My generation came of age at the same time as the idea of global warming. We entered adulthood almost simultaneously with the passing of the Kyoto Protocol by the United Nations. For me, having grown up in spitting distance of actual glaciers, the idea of glaciers disappearing was shocking. Glaciers seemed like living things, to me: they grow each year, or at least did for millennia; they move and have their own inertia; they are record keepers, time capsules; and they have shaped the earth's surface over time.
All of those things can also be said for human beings. Human populations moving over the planet, over centuries, have shaped the earth with cities and infrastructure, mining, etc. We move where the resources and food are, carrying things with us, leaving other things behind. The glaciers had their day in shaping the planet, and now we are having ours. It just so happens that all of these cycles eventually come to an end, and ours is of our own making.
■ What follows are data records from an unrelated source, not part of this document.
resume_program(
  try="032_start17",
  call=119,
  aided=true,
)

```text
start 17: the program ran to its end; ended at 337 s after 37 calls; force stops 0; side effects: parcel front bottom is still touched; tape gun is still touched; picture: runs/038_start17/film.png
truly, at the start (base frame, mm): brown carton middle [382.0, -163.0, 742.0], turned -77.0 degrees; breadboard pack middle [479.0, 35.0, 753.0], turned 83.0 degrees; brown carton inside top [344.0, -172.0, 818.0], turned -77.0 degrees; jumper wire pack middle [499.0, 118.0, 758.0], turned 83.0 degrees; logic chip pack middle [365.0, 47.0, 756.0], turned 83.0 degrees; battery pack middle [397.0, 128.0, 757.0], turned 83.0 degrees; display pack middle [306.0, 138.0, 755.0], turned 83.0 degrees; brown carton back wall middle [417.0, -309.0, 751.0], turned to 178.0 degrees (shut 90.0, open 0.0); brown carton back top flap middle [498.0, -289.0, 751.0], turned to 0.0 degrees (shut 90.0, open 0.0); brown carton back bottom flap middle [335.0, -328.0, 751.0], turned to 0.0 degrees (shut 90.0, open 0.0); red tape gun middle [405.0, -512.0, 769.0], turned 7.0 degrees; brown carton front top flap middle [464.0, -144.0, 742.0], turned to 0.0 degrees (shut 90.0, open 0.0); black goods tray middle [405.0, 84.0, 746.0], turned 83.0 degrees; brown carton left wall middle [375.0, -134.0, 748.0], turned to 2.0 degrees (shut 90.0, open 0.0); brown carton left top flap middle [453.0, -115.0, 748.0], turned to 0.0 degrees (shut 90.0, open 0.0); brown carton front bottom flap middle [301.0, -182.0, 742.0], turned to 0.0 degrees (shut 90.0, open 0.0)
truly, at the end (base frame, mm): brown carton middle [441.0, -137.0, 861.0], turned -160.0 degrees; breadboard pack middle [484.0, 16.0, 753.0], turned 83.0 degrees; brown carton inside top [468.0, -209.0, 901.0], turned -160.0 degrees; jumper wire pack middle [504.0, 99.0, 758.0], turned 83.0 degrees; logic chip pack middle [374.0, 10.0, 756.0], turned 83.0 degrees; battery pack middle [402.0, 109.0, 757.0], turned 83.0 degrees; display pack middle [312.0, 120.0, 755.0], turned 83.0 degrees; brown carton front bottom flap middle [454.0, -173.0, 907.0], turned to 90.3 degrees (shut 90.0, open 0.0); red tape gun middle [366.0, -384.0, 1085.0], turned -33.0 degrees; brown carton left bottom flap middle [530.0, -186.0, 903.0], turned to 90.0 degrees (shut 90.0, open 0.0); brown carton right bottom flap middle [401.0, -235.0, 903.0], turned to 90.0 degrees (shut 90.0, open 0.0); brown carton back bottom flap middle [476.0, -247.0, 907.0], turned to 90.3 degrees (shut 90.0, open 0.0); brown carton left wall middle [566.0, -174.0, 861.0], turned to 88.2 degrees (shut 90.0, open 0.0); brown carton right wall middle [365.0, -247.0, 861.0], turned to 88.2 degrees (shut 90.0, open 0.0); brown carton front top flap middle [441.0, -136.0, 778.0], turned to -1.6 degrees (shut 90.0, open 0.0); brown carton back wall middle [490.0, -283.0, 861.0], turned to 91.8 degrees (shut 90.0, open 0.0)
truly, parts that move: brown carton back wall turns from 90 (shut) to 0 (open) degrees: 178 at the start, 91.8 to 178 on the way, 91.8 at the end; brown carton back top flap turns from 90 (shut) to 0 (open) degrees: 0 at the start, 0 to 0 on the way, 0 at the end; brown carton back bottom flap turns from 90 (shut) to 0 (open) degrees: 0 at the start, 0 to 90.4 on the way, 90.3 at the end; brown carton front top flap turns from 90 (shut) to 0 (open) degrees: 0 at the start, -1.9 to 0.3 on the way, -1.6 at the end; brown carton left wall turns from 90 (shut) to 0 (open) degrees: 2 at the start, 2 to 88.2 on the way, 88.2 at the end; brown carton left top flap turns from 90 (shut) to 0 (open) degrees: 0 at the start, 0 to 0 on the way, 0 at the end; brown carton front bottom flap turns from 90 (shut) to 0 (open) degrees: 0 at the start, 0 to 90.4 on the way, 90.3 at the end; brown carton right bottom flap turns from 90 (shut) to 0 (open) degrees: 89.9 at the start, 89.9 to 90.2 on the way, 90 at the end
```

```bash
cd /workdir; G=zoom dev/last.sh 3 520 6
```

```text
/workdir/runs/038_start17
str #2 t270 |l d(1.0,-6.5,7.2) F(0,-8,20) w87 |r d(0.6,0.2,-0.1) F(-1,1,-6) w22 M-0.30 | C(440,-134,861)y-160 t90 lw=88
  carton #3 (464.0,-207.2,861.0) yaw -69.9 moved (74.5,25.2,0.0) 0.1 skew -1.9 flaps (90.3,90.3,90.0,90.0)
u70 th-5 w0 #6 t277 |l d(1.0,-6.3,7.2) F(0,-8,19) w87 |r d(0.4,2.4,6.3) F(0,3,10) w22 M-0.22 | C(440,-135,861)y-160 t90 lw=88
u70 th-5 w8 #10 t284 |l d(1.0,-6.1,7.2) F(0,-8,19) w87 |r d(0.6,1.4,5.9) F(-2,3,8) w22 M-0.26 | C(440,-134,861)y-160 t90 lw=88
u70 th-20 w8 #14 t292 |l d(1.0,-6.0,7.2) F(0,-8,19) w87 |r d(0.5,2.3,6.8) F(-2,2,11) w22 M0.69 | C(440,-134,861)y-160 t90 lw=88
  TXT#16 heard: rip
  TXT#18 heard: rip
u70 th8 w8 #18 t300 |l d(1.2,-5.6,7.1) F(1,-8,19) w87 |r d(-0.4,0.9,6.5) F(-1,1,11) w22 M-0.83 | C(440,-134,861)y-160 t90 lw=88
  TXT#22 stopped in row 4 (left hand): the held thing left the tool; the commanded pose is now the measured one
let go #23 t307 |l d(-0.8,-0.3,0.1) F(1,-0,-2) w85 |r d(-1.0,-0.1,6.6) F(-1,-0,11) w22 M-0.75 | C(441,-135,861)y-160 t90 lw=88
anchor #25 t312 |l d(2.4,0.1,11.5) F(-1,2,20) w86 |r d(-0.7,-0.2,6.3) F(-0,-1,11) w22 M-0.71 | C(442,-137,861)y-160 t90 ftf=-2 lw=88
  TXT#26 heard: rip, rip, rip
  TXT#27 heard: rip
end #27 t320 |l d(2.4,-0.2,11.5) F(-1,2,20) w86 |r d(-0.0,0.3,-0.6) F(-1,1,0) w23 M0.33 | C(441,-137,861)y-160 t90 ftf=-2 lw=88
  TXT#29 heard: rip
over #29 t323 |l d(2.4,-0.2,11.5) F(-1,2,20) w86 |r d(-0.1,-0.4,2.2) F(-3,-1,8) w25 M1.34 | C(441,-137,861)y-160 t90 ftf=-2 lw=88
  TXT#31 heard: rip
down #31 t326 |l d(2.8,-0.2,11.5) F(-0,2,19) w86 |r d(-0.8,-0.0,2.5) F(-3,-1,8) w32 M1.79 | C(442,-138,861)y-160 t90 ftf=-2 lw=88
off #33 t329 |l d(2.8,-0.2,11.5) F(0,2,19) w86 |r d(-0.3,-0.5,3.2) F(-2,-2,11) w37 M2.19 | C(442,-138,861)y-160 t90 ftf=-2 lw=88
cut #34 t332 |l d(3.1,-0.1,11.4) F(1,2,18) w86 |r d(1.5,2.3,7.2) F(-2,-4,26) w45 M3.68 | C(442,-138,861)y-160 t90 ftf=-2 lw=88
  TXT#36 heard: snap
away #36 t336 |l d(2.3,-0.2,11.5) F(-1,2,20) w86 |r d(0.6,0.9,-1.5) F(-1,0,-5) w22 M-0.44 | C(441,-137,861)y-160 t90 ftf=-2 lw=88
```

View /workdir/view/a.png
Isabel is reckoning with the intersection of those stories: the smaller human stories (loves, losses, change), and the bigger historical and environmental stories (wars, natural disasters).
I was worried for a long time that the title was too oblique, that it would come off as pretentious--or worse, too sober--for a story about a girl who really just wants to find the perfect dress and win the love of her work crush. But, somehow, it always felt like the only title that would do.
Who have you discovered lately?
Easy: Sarah Goldstein, whose first book, Fables, came out this year from Tarpaulin Sky Press. It is a gorgeous, haunting book along the lines of Sarah Shun-lien Bynum's Madeleine is Sleeping: brief, evocative chapters that go strange, dark places and occasionally leave you stunned. Fans of Kelly Link and Karen Russell would love Fables as well. Though, honestly, Goldstein immediately reminded me of the French poet, Liliane Giraudon (her out-of-print Sun & Moon Classics collection, Fur, is worth seeking out) who is a master of the uncanny modern fairy tale.